Jeanne Grégoire (Banque Populaire)

« Bonjour à tous, tout va bien à bord, on aimerait bien un peu de soleil et quelques degrés en plus. On avait pris l’habitude d’aller plus vite dans le sud sur les précédentes transats, là il fait un peu frisquet ! Il y avait de l’air au cap Finisterre, comme prévu. J’avais prévu d’être sage car au portant dans la brise je ne suis pas super à l’aise et physiquement je ne tiens pas le coup. J’ai beaucoup dormi, donc j’ai tout affalé, j’ai rien cassé mais j’ai pris du retard ! J’aurai pu faire 2/3 heures de spi en plus, mais pour ne pas prendre de risque j’ai affalé. J’ai beaucoup de retard, mais il faut espérer que la situation en Atlantique redistribue les cartes, car j’ai perdu beaucoup de terrain ! L’avenir stratégique est vaste. On ne va pas passer par trop loin des Acores.

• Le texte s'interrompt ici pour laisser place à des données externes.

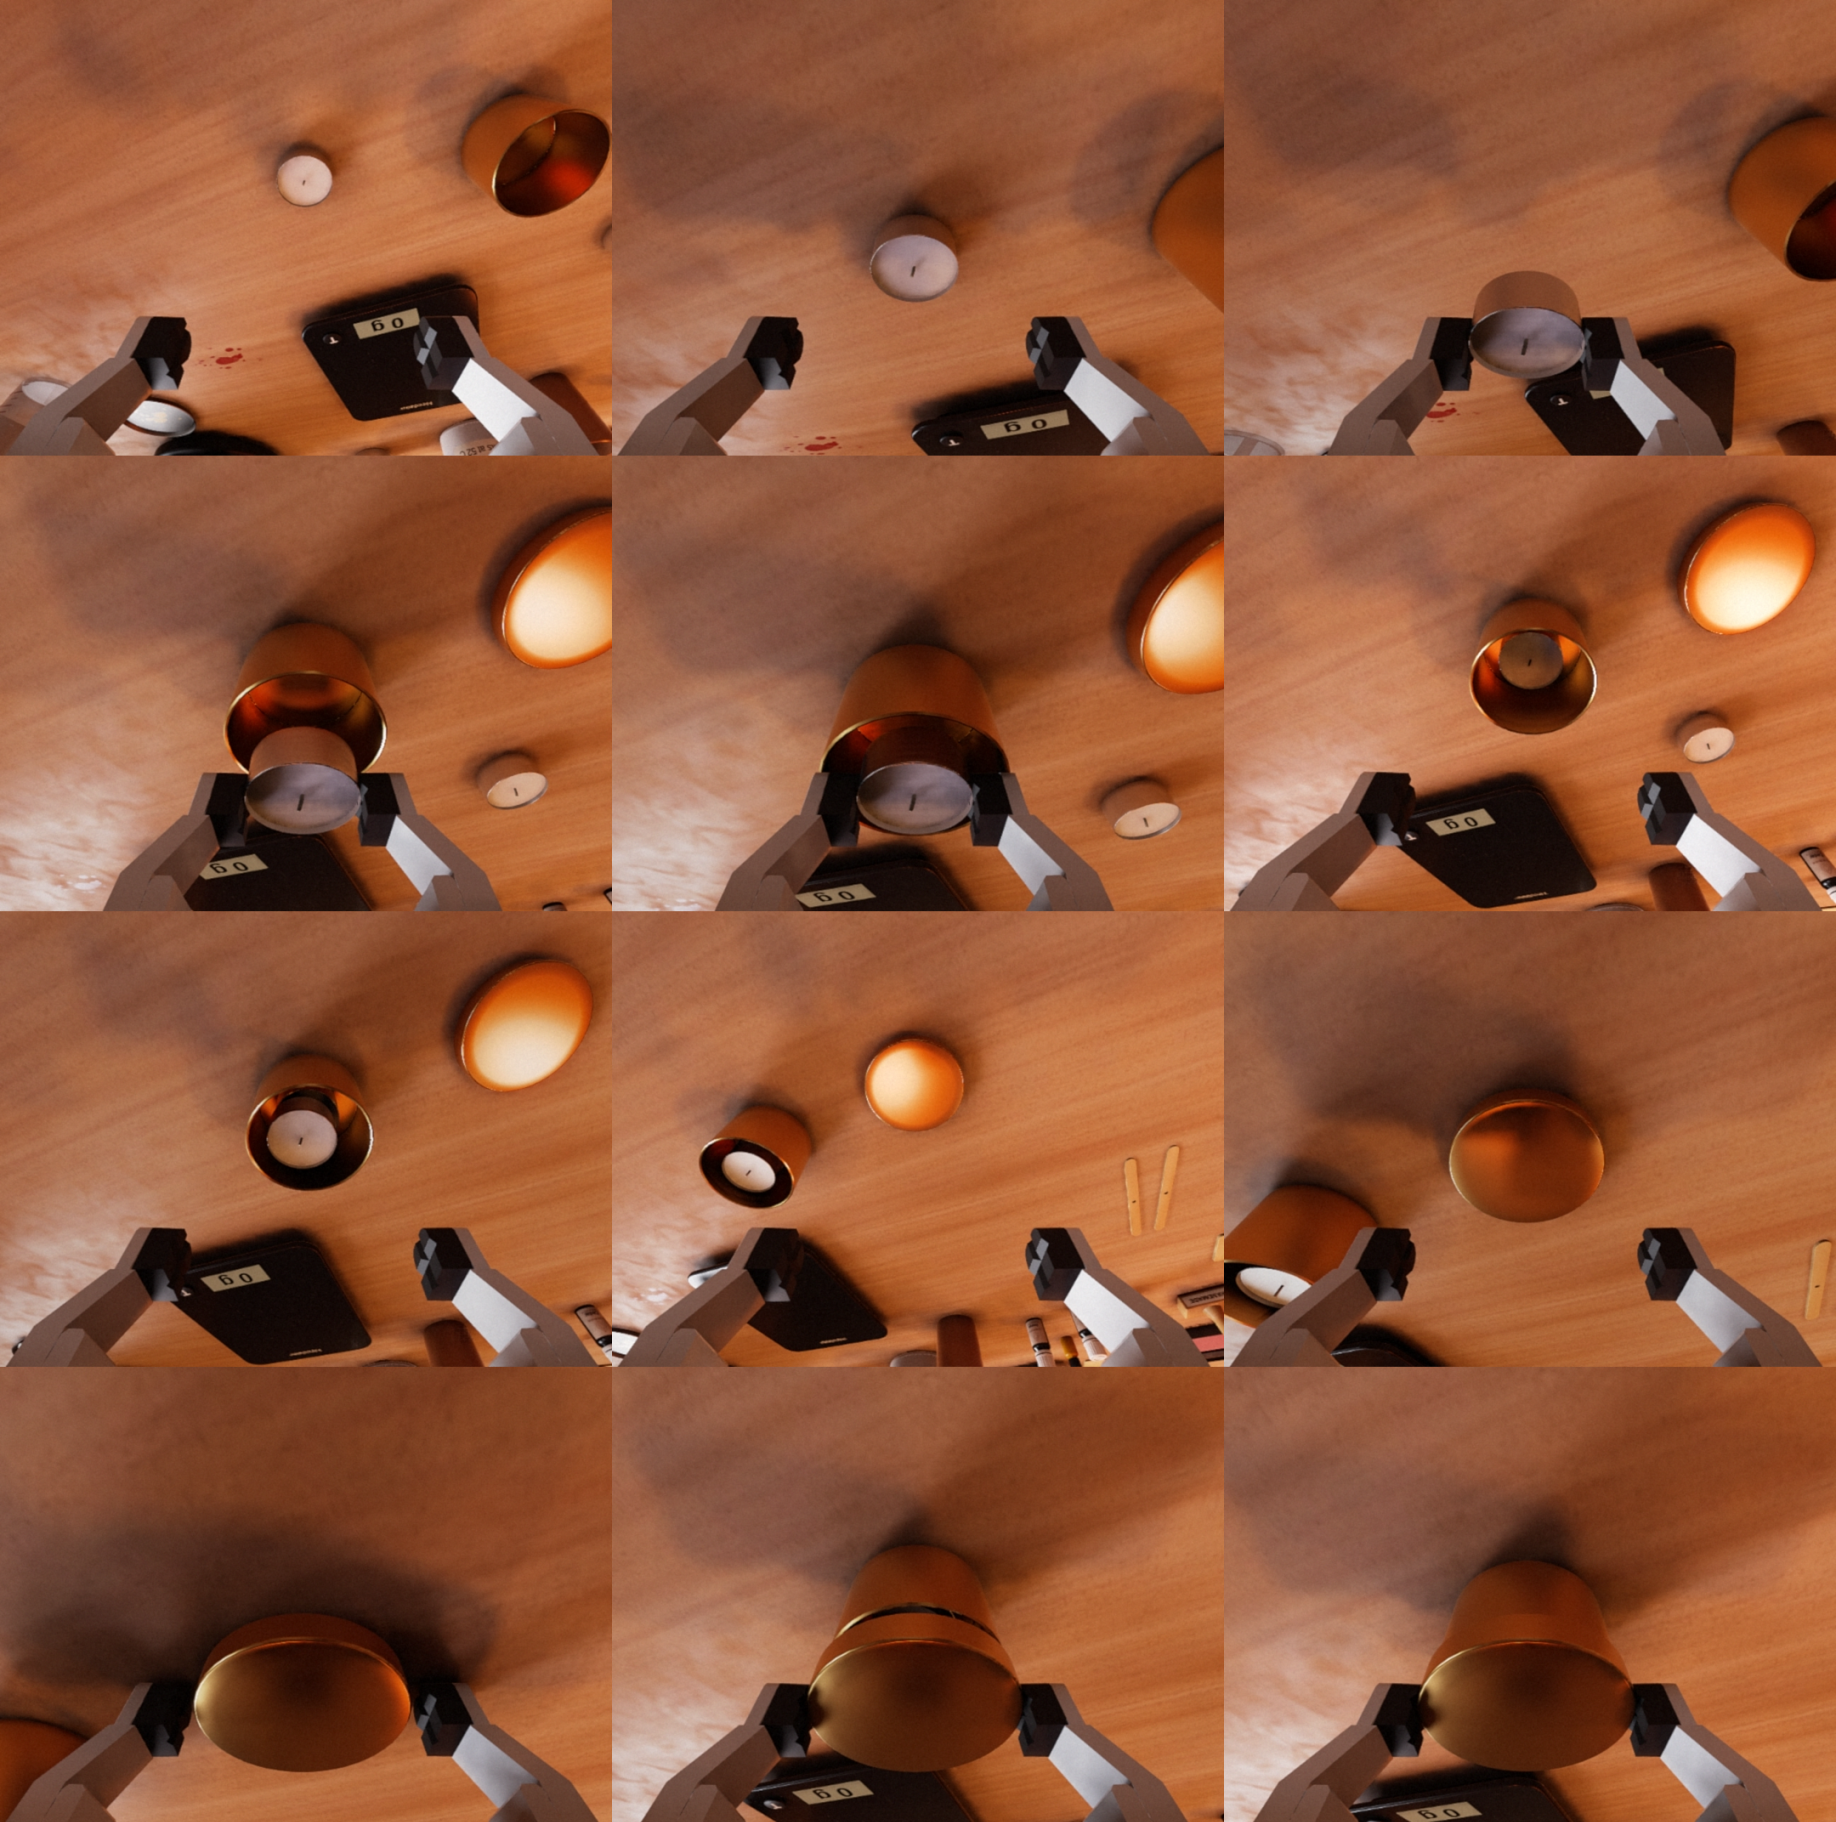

J’ai du vent très instable. On va avoir une grosse transition bien merdique, et j’espère du vent pour lequel je vais accepter cette transition ! »

Fabien Delahaye (Port de Caen Ouistreham)

« Ca allait jusqu’à ma journée noire d’hier. Sur les deux premiers jours de course, j’ai tapé plusieurs fois des billes de bois. Je suis parti en vrac avec un bout de bois coincé dans le safran. J’ai été obligé d’affaler et quand il y a 25 noeuds, ce n’est pas terrible. Une autre fois, j’étais dans le bateau et j’ai fait un arrêt buffet à 11/12 noeuds. Visiblement il n’y a rien sous la coque, donc ça va. J’ai repris ma route hier . Je me suis fait surprendre par le vent qui est rentré fort. J’étais sous petit spi dans 35 noeuds, avec une mer qui commençait à devenir vraiment mauvaise. J’avais prévu de réduire mais c’est monté à 40 noeuds et j’ai fait un gros planté, je suis parti à l’abattée. Il y a eu un peu de dégâts et j’ai passé du temps à remettre tout en ordre. J’ai perdu pas mal de terrain mais je pensais que ce serait pire. Le problème c’est que dans le départ à l’abattée, j’ai mon petit spi qui est mort. Mon tangon aussi, mais ça va j’en avais deux. Ca ne m’empêche pas de continuer à naviguer et de retrouver le potentiel du bateau. Ca m’a pas mal fatigué, du coup j’ai beaucoup dormi la nuit dernière. Je suis en pleine forme, la tête dans la météo, dans les fichiers. Je répare tous les petits bobos du bateau et j’essaie de voir ce qu’il va se passer ».